Leopoldo García-Alas (Clarin)


El drama se hundía. Ya era indudable. Los amigos que rodeaban a Pablo Leal, el autor, entre bastidores, ya no trataban de animarle, de hacerle tomar los ruidos que venían de la sala por lo que no eran. Ya no se le decía: «Es que algunos quieren aplaudir, y otros imponen silencio». El engaño era inútil. Callaban los fieles compañeros que le estaban ayudando a subir aquel que a ellos les parecía calvario. El noble Suárez, el ilustre poeta, vencedor en cien lides de aquel género... y derrotado en otras ciento, estaba pálido, tembloroso. Quería a Leal de todo corazón; era su protector en las tablas; él le había aconsejado llevar a la escena uno de aquellos cuadros históricos que Pablo escribía con pluma de maestro, de artista, y con sólida erudición. Creía, por ceguera del cariño, en el talento universal de su amigo, de su Benjamín, como él le llamaba, porque veía en Pablo un hermano menor.

«¡Cuánto padecerá! -pensaba Suárez-. Es más nervioso que yo, mucho más; es primerizo, y ¡yo, que ya estoy hecho a las armas padezco tanto cada vez que pierdo una de estas batallas!». Era verdad que él padecía mucho. Conocía al público mejor que nadie; sabía que era un ídolo de barrio... y le temía con un fetichismo artístico inexplicable.
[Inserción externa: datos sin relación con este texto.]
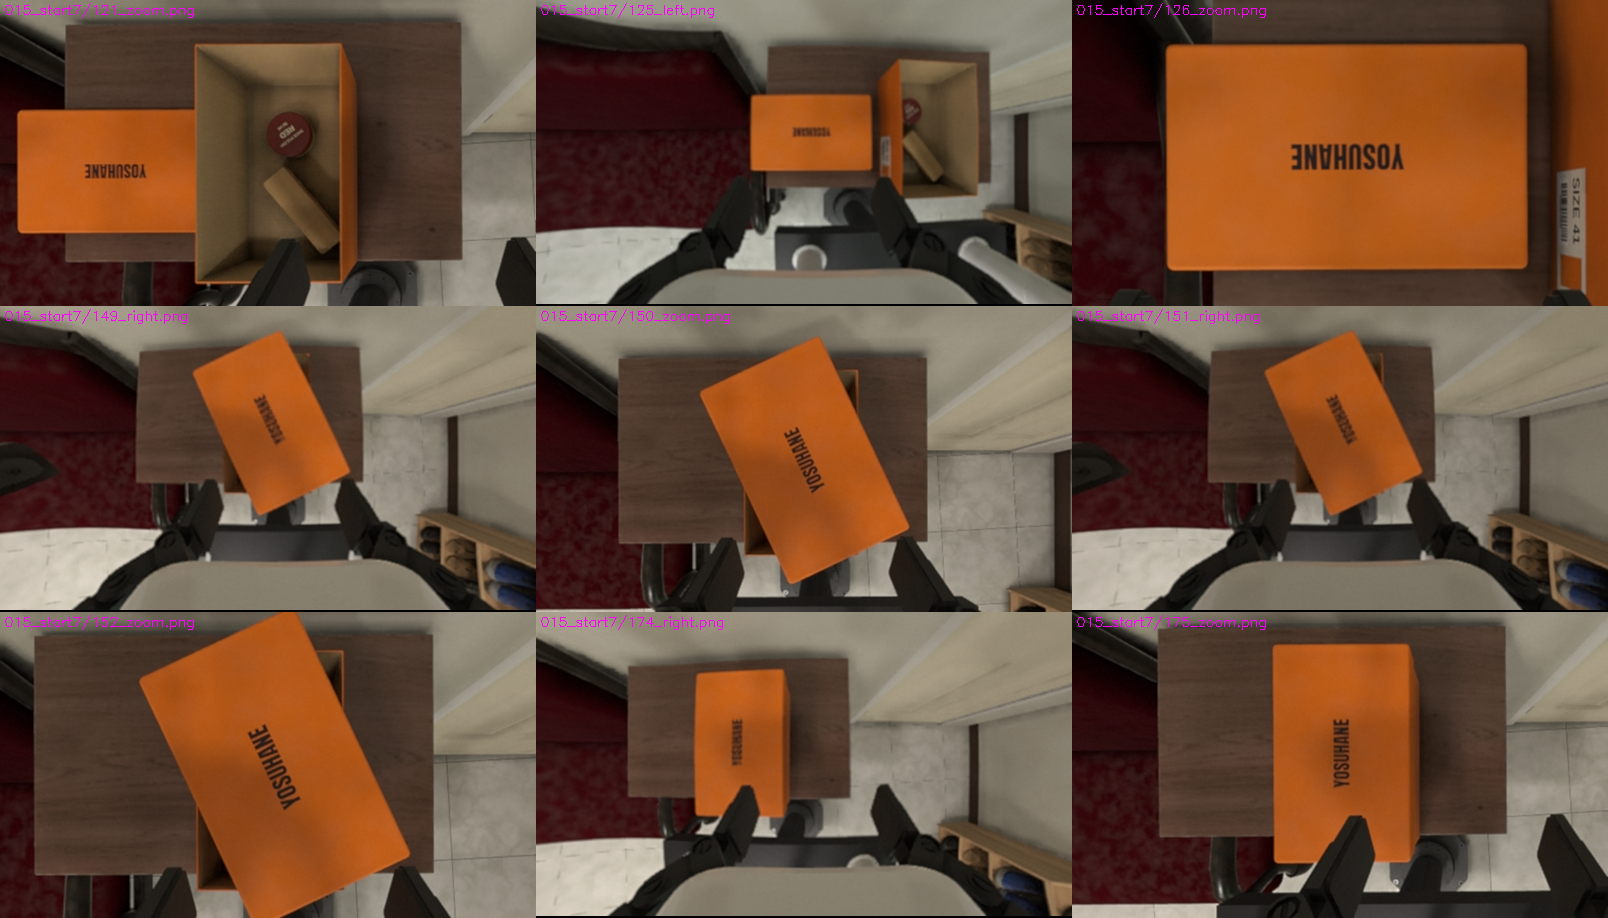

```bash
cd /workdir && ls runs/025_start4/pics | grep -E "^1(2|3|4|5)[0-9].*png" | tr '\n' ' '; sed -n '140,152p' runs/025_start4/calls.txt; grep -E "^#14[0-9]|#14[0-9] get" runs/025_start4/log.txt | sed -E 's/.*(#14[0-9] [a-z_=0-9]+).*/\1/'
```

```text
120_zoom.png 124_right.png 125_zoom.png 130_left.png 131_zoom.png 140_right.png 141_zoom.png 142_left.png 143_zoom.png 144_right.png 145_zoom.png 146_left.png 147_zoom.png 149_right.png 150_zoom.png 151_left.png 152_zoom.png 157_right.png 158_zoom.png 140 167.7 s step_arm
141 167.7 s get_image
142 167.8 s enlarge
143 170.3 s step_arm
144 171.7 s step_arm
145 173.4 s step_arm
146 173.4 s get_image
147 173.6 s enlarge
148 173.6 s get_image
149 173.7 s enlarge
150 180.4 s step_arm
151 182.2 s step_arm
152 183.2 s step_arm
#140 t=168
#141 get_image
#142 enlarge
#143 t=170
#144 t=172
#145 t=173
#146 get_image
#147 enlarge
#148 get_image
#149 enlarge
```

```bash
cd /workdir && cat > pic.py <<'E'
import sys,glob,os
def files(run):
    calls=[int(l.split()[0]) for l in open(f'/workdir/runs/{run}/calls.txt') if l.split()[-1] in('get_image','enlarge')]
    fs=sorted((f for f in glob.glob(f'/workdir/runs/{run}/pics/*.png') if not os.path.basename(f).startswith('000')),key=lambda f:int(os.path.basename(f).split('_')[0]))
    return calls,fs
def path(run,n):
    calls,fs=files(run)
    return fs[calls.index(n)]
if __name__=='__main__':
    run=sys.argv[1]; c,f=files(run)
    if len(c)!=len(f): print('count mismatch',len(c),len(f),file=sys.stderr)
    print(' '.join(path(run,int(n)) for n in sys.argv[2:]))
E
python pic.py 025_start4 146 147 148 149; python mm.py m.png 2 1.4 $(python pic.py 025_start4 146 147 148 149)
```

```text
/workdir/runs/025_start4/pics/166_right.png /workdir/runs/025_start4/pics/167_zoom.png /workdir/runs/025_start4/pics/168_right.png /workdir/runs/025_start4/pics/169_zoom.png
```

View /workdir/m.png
No era Suárez de los que creen que cuarenta o cuatro mil necios sumados pueden dar de sí una suma de buen criterio; despreciaba en sus adentros, como nadie, la opinión vulgar; pero creía que al teatro se va a gustar al público, sea como sea. Y transigía con él, y procuraba engañarle con oropel que añadía al oro fino de su ingenio; y como unas veces le aplaudían el oro y le silbaban el oropel, y otras veces al revés, y otras se lo silbaban todo por igual, o todo se lo aplaudían, insistía, desorientado, en su afán de vencer; pero daba mil tropiezos en aquella guerra indigna de su mérito, y a los estrenos iba a ciegas siempre, esperando el tallo como si fuese la bola de una ruleta que no se sabe dónde va a parar.

Y padecía infinito las noches de estreno. No comió aquel día; se le iba el santo al cielo; sentía náuseas, inquietud de calentura, y deseaba con ardor, aun más que el triunfo, que volara el tiempo, que pasara la crisis.

«¡Cuánto padecería aquel pobre Leal, que, más pensador que literato, sincero, artista de austera religiosidad estética, ignoraba las miserias y pequeñeces de los escenarios, las luchas de empresa, las cábalas de camarillas y cenáculos!».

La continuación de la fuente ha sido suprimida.